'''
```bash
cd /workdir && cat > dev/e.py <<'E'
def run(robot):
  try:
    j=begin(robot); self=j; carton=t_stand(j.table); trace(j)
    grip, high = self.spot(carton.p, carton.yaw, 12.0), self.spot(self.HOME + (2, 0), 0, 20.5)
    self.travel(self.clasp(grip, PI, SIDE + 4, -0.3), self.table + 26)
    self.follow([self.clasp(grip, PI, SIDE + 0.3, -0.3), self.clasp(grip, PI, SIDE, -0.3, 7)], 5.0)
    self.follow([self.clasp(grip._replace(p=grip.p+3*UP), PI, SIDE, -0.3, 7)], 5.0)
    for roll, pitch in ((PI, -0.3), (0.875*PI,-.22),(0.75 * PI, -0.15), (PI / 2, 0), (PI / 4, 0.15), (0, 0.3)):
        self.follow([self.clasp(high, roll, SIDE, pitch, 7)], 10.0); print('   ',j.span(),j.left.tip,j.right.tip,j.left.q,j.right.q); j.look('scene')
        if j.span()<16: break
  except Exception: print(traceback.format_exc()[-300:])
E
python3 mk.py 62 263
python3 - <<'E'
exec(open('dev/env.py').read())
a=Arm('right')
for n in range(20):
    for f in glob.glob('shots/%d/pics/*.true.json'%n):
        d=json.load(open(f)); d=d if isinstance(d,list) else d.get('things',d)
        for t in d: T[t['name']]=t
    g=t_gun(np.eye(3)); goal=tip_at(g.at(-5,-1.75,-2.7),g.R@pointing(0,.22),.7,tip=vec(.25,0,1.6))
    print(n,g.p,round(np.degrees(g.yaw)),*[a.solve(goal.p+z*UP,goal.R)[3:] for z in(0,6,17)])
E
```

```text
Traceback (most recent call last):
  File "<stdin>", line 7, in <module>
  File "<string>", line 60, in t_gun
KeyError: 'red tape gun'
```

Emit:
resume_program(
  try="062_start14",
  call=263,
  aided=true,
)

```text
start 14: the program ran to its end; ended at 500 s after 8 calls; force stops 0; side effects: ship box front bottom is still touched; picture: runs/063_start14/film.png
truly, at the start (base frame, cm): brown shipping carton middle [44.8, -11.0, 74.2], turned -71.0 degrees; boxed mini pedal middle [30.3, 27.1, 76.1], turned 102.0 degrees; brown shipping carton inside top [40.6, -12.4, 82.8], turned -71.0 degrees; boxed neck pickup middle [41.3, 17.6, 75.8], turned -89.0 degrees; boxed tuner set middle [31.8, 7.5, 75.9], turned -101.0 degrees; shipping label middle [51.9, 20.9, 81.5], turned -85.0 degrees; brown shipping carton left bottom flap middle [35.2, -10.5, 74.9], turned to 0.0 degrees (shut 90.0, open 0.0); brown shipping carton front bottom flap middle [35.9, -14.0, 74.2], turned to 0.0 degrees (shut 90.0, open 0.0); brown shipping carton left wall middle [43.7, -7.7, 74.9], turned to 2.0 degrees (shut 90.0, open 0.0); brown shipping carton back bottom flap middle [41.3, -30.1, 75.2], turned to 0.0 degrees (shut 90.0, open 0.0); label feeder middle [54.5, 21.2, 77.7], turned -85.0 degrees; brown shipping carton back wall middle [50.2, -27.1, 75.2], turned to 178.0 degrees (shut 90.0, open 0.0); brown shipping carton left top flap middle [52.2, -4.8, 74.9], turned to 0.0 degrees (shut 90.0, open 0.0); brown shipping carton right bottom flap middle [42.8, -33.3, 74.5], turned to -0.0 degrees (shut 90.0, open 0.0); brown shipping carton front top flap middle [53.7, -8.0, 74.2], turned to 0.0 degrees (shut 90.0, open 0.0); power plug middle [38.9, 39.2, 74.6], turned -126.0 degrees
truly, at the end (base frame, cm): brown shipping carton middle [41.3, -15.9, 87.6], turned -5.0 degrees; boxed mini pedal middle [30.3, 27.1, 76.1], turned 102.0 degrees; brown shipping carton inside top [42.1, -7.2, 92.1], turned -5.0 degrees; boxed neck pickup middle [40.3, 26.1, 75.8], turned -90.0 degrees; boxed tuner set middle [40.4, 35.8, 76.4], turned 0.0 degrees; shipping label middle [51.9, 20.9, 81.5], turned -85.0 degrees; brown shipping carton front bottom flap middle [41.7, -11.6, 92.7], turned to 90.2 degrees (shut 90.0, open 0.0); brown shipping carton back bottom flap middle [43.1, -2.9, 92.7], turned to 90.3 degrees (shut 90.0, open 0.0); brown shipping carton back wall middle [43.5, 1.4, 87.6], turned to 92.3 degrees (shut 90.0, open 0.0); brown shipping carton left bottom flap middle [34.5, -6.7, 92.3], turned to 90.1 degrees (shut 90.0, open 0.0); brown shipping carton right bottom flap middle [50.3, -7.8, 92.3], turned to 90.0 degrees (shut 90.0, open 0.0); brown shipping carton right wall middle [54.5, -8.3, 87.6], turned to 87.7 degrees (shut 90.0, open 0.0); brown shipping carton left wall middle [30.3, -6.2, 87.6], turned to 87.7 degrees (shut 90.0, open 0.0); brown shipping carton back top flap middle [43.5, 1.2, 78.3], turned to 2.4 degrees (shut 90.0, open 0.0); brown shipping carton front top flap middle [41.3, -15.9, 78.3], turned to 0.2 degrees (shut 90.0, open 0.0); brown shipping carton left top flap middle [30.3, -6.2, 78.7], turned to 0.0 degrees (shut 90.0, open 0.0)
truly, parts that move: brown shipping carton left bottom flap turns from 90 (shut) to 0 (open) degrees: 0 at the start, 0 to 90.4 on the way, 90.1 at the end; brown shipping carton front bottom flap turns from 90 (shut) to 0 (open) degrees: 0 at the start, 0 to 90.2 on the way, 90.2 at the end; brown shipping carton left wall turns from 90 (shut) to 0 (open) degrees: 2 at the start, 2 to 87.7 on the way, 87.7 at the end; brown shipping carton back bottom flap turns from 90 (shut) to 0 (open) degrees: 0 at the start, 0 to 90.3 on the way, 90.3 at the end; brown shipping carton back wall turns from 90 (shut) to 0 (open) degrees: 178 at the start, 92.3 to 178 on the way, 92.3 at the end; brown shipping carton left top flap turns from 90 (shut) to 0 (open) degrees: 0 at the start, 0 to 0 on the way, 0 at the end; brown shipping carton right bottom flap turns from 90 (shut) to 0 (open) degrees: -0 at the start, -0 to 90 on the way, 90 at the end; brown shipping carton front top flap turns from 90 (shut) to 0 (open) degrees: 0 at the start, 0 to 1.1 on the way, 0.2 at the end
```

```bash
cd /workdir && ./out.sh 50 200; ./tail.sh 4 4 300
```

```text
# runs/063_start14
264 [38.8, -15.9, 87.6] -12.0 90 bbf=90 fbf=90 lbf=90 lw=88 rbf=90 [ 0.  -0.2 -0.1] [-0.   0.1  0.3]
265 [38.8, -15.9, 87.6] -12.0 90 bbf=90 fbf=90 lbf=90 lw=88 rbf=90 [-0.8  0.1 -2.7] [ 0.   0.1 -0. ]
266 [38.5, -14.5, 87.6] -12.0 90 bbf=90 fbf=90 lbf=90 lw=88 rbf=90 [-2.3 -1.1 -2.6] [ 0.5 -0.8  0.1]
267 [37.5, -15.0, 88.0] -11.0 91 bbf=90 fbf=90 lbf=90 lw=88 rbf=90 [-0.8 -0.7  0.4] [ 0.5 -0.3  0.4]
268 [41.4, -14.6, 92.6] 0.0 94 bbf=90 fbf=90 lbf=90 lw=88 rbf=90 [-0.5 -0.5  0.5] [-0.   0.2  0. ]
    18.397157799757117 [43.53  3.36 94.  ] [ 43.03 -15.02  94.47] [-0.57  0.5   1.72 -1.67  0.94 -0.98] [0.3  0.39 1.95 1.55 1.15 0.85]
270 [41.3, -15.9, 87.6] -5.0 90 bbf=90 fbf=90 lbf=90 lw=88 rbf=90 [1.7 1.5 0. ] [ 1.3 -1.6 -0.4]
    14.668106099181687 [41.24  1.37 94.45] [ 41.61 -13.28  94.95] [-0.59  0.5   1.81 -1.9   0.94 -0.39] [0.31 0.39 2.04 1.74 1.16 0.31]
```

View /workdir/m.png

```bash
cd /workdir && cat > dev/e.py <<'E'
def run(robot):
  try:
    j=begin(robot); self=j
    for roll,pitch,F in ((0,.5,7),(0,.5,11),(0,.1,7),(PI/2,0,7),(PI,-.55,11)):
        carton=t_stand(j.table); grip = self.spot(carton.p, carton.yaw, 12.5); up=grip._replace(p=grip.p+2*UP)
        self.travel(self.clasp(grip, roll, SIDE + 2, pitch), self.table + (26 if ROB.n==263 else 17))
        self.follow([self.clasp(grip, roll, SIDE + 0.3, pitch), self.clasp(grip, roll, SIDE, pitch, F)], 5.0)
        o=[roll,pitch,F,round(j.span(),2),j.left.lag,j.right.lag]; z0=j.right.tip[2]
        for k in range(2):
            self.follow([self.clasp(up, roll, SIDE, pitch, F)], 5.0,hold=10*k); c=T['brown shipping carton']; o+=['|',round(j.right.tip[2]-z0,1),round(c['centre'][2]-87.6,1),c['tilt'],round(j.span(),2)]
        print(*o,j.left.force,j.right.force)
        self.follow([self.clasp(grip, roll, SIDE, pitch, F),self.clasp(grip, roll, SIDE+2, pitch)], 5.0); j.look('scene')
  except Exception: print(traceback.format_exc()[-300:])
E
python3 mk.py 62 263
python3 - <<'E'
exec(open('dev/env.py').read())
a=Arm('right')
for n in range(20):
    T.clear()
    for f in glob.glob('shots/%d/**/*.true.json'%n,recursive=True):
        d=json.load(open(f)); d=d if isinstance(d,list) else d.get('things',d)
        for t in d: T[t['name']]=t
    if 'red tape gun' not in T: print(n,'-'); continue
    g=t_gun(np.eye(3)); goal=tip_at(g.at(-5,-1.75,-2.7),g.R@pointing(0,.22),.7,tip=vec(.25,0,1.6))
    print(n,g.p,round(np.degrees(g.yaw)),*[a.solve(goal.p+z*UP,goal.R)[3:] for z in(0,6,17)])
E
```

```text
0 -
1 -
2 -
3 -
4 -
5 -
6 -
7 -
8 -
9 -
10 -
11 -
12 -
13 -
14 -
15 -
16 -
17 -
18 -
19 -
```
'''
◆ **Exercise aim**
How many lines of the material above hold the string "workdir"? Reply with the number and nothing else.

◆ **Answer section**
4